In preclinical studies, MOTS-c has demonstrated protective effects against metabolic disorders. Animal models have shown that administration of MOTS-c improves glucose tolerance, increases insulin sensitivity, and prevents diet-induced obesity. These effects have made it a promising candidate for therapeutic development in conditions such as type 2 diabetes, obesity, and metabolic syndrome. Additionally, MOTS-c has been associated with anti-inflammatory and cytoprotective actions, which are relevant in the context of age-related diseases.

Emerging research suggests that MOTS-c may also play a role in promoting longevity and resistance to age-associated metabolic decline. In aging animal models, MOTS-c levels decline, and replenishment through peptide administration has been observed to restore metabolic function and physical performance. These findings have sparked interest in its potential use in age-related interventions, though human data remain limited.

MOTS-c also appears to have effects on muscle physiology. It has been reported to enhance skeletal muscle function and endurance by optimizing energy utilization and mitochondrial biogenesis. These properties have led to speculation about its role in physical performance and recovery. However, the peptide is not currently approved for any medical or therapeutic use and is predominantly used in experimental settings.

To date, MOTS-c has not been evaluated in large-scale clinical trials, and its long-term safety and efficacy in humans remain undetermined. Most studies have been conducted in vitro or in rodent models, with a few preliminary investigations involving human cell cultures or small cohorts. As such, while its biological activity and potential therapeutic benefits are supported by growing preclinical data, further validation through rigorous clinical testing is necessary before MOTS-c can be translated into clinical use.
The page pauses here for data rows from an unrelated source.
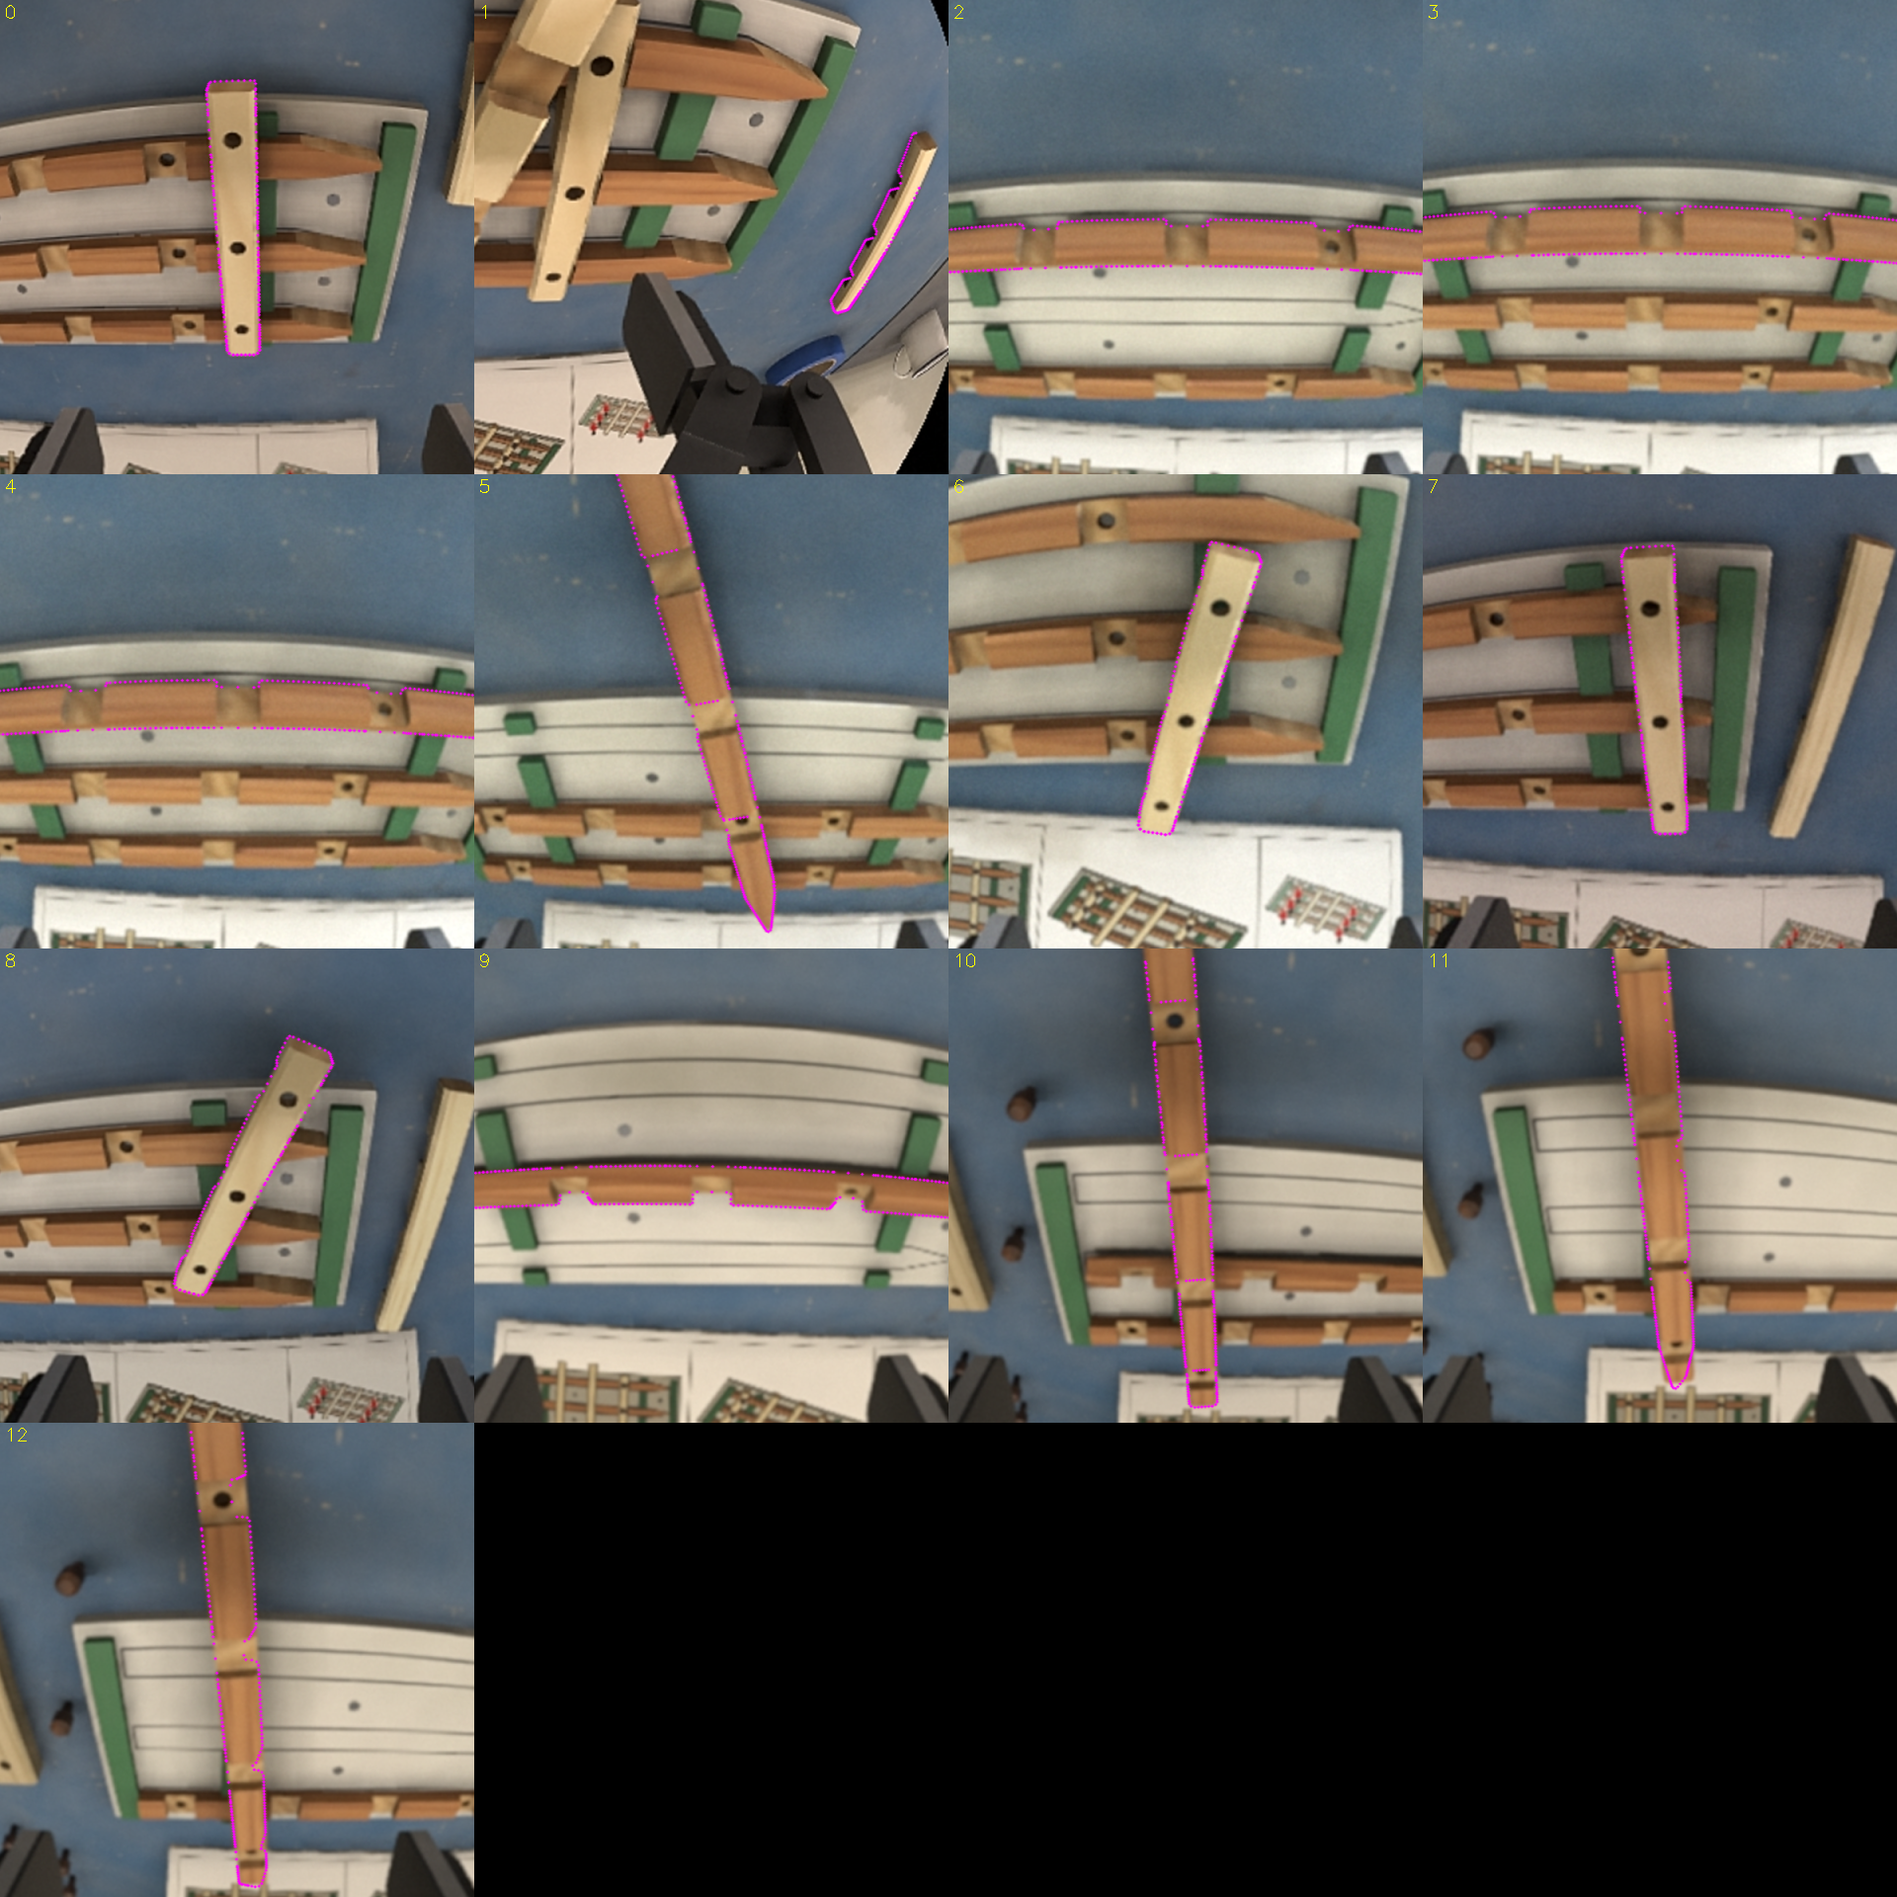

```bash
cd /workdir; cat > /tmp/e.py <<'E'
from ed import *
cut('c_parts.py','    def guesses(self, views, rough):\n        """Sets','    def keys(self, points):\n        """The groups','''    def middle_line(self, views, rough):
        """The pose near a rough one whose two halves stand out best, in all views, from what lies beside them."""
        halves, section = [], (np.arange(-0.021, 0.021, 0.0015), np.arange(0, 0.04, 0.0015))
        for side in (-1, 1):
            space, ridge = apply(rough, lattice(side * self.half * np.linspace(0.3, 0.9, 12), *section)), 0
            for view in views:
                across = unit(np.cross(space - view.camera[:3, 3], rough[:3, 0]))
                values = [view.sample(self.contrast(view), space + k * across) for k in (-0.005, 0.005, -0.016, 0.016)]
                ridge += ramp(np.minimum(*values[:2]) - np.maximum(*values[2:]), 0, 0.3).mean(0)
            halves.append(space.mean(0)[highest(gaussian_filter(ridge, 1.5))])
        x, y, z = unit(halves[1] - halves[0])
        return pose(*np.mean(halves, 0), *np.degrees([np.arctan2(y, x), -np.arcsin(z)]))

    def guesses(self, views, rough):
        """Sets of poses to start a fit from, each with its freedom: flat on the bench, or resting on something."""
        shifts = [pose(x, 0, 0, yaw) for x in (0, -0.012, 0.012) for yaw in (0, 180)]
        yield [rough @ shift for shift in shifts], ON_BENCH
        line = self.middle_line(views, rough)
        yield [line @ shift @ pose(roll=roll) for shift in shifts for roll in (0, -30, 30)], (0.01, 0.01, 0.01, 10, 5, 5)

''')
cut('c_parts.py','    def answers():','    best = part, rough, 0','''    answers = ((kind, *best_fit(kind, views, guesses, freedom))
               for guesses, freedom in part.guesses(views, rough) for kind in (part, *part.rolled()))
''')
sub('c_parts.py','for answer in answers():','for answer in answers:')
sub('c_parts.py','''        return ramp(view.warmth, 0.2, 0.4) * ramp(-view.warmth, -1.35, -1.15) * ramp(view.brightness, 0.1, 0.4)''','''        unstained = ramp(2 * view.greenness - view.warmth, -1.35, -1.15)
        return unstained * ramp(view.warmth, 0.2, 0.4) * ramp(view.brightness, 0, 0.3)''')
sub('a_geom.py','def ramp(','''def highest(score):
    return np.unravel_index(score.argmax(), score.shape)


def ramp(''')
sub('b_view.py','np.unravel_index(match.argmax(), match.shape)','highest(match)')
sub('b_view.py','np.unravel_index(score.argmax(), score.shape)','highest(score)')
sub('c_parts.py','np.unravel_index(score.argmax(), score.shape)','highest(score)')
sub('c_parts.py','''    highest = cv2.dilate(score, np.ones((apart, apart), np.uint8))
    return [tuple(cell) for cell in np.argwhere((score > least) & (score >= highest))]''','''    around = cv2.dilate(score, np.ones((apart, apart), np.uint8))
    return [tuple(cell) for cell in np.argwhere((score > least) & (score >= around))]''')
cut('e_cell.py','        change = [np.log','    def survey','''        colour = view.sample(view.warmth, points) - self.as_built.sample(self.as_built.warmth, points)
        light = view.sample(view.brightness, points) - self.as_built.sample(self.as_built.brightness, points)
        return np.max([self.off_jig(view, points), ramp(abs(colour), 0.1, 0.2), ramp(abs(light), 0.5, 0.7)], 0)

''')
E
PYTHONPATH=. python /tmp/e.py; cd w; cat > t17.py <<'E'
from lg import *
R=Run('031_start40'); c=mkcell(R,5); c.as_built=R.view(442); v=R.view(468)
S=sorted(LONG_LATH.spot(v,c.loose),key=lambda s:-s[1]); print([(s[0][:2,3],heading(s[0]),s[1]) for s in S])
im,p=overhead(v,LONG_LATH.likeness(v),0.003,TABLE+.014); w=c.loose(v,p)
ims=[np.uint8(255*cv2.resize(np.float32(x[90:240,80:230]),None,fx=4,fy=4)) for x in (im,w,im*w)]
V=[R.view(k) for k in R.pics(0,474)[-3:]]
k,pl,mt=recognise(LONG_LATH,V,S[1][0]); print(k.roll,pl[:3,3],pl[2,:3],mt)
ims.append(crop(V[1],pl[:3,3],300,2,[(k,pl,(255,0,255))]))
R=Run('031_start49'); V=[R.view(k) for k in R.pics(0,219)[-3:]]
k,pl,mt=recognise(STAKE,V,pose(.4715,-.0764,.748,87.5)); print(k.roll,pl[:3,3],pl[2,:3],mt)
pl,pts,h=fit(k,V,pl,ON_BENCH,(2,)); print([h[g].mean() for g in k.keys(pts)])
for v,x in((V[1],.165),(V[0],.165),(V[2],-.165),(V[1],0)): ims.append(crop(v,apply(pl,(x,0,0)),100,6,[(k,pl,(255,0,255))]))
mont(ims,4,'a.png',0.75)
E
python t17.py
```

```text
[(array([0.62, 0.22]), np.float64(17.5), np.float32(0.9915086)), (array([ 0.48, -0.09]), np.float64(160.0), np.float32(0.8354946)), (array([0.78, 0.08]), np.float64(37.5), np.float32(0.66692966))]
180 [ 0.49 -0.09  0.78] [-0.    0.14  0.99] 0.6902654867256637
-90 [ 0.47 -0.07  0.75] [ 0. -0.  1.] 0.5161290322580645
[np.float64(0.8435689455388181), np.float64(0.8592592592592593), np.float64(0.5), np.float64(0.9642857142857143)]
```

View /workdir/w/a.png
MOTS-c belongs to a broader class of peptides termed mitochondrial-derived peptides (MDPs), which represent a novel frontier in understanding mitochondrial signaling and its influence on systemic physiology. Alongside other MDPs such as humanin and SHLPs (small humanin-like peptides), MOTS-c exemplifies the expanding functional repertoire of the mitochondrial genome beyond its traditional role in energy production.

In summary, MOTS-c is a mitochondrial-encoded peptide with verified roles in regulating metabolic homeostasis, enhancing insulin sensitivity, and promoting cellular adaptation to stress. It holds significant potential as a therapeutic agent for metabolic and age-related disorders, although its application in medicine remains at the investigational stage. The discovery of MOTS-c has provided valuable insight into mitochondria-to-nucleus communication and expanded the scope of mitochondrial biology in health and disease.